YARGITAY KARARI
DAİRE : 9. Hukuk Dairesi
ESAS NO : 2023/4450
KARAR NO : 2023/5510
KARAR TARİHİ : 12.04.2023
MAHKEMESİ : … Bölge Adliye Mahkemesi 7. Hukuk Dairesi
Taraflar arasındaki alacak davasından dolayı yapılan yargılama sonunda İlk Derece Mahkemesince davanın kısmen kabulüne karar verilmiştir
Kararın davalı vekili tarafından istinaf edilmesi üzerine, Bölge Adliye Mahkemesince başvurunun esastan reddine karar verilmiştir.

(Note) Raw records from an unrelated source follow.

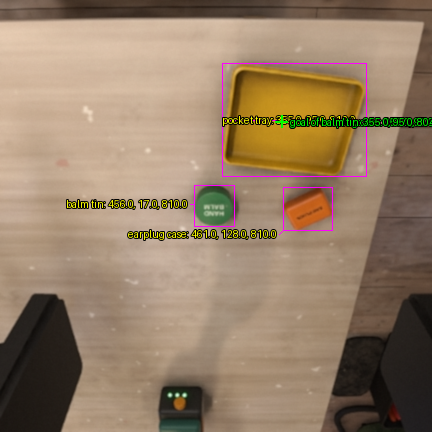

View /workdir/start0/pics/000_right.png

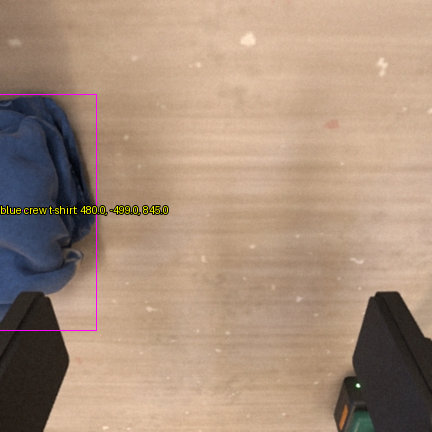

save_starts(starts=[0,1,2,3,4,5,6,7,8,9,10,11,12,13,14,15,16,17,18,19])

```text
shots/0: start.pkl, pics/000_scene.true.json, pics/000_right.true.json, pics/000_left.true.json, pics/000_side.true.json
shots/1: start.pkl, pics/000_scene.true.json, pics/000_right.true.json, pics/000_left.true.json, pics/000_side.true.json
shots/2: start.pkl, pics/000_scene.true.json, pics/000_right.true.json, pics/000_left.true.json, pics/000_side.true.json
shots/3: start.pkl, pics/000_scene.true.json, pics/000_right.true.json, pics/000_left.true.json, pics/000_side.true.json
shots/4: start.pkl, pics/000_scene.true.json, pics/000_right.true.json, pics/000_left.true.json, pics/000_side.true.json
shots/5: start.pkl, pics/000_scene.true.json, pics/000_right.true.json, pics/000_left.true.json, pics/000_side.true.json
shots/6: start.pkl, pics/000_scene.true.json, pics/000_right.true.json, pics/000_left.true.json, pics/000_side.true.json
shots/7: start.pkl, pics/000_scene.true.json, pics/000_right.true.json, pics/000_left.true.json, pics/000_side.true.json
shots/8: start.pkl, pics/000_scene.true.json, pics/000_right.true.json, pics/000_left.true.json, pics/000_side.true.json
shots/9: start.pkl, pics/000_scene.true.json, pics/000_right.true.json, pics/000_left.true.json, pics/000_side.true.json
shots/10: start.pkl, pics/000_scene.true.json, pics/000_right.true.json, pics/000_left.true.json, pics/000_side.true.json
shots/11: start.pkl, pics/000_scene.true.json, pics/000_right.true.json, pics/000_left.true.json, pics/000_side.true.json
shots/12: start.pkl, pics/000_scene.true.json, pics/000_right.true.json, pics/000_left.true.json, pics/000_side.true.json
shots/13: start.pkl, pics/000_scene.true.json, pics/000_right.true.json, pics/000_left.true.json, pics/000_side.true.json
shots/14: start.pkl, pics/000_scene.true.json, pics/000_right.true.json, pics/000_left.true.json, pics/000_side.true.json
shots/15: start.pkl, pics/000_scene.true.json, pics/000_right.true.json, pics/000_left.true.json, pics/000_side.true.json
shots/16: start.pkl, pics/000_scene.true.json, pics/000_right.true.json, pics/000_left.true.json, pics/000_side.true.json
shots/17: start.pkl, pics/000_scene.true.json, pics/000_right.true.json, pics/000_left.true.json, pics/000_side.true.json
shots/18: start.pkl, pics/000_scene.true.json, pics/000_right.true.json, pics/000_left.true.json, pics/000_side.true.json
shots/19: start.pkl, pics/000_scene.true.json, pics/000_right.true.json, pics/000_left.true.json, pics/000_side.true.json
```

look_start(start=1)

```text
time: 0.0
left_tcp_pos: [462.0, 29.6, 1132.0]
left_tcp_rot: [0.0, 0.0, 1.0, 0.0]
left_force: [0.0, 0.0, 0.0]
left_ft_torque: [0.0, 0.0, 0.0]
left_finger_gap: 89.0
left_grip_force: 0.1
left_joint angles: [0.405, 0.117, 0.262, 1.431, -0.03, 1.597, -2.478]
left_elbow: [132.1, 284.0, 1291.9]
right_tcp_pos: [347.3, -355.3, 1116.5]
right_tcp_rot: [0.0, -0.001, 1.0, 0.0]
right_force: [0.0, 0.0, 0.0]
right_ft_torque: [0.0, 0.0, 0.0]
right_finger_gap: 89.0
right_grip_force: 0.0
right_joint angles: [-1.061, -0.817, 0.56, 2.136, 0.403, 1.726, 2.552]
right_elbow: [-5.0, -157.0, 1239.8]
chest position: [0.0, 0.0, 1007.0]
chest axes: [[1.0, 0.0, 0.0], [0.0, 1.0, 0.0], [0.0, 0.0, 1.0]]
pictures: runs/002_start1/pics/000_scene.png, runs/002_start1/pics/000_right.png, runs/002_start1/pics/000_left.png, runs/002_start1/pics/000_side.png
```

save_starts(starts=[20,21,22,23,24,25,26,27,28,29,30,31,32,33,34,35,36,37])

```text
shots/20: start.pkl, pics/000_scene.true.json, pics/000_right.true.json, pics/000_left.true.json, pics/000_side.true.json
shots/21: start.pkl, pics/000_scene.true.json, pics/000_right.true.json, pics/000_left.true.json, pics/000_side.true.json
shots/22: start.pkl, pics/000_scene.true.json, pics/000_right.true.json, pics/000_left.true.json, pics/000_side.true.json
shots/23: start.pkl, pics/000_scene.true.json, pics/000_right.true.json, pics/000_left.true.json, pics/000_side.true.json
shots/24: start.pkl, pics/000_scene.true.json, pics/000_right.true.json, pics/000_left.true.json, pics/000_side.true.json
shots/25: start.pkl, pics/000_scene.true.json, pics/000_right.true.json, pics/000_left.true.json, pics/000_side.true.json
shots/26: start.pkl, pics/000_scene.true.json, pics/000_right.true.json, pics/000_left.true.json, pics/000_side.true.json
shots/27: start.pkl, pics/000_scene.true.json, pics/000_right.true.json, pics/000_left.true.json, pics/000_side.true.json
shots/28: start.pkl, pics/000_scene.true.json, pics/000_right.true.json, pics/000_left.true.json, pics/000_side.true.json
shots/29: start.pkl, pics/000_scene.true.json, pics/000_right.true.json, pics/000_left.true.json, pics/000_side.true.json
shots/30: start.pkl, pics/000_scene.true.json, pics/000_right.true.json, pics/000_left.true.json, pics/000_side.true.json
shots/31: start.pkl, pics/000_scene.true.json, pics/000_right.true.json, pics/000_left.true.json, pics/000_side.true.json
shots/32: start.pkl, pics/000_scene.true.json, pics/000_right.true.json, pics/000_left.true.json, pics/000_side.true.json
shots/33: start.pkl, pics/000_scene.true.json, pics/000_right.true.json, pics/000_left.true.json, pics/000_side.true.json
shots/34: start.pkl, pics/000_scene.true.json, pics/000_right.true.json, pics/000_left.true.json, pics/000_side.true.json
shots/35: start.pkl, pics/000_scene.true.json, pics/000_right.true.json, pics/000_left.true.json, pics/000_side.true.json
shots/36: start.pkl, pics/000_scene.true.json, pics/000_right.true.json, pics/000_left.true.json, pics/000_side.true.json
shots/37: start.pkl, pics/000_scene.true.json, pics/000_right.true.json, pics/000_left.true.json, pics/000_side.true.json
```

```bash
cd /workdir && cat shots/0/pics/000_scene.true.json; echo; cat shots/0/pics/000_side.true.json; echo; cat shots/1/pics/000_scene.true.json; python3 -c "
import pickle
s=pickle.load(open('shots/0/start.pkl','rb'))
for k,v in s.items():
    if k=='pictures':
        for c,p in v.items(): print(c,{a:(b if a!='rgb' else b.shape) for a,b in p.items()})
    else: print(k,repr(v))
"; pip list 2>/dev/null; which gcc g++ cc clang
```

Bölge Adliye Mahkemesi kararı davalı vekili tarafından temyiz edilmekle; kesinlik, süre, temyiz şartı ve diğer usul eksiklikleri yönünden yapılan ön inceleme sonucunda, temyiz dilekçesinin kabulüne karar verildikten ve Tetkik Hâkimi tarafından hazırlanan rapor dinlendikten sonra dosyadaki belgeler incelenip gereği düşünüldü:
I. DAVA
Davacı vekili dava dilekçesinde; müvekkilinin … Devlet Su İşleri Müdürlüğünde geçici işçi olarak işe başladığı tarihten itibaren … Sendikasına üye olduğunu, daha sonra aynı Müdürlükte kadrolu işçi statüsüne geçirildiğini, ancak kadrolu işçi statüsüne alındığında geçici mevsimlik işçilikte geçen çalışmalarının kıdeminde dikkate alınmadığını, … işe başlamış gibi değerlendirildiğini ve … pozisyon ve derecesine göre haklardan yararlandırılmadığını veya eksik yararlandırıldığını, benzer statü ve durumdaki … Sendikasına üye ve il … idarelerinde çalışan işçilere bu haklarının verildiğini, konuya ilişkin emsal kararlar bulunduğunu ileri sürerek ağır vasıta tazminatı, ücret farkı alacağı, yasal ilave tediye farkı, akdi ilave tediye farkı, … güçlüğü tazminatı farkı, yıpranma prim farkı ve kıdem teşvik primi farkı alacaklarının davalıdan tahsiline karar verilmesini talep etmiştir.
II. CEVAP
Davalı vekili cevap dilekçesinde; davanın belirsiz alacak olarak açılamayacağını, davacının taleplerinin zamanaşımına uğradığını, davacının daimi işçiliğe geçirilme tarihinde uygulanmakta olan 01.03.1999-28.02.2001 yürürlük süreli toplu … sözleşmesinin kademe ve derece terfi ve bunun değerlendirilmesine ilişkin 106, 107 ve 108 … maddelerinden, geçici/mevsimlik işçi olarak çalıştığı dönemler dâhil edilecek şekilde yararlandırılmasının mümkün olmadığını, 02.02.2001 tarihinden önce daimi işçi olarak çalışmadığını, toplu … sözleşmesinin kademe ve derece terfilerine ilişkin hükümlerinin daimi işçiler için öngörülmüş olduğunu ve geçici/mevsimlik … sözleşmeleri ile çalıştırılan işçilerin 5 … madde gereği bu hükümlerin kapsamı dışında bırakıldığını, davacı tarafa sendikalı işçi olması nedeniyle gerek geçici/mevsimlik işçi olarak çalıştığı gerekse kadrolu işçi olarak çalıştığı dönemlere ait toplu … sözleşmesinden … tüm özlük ve sosyal haklarının zamanında ödendiğini, davacının bu yöndeki her türlü talebinin hukuka aykırı olduğunu ve dava açılmasının iyiniyetli olmadığını savunarak davanın reddini istemiştir.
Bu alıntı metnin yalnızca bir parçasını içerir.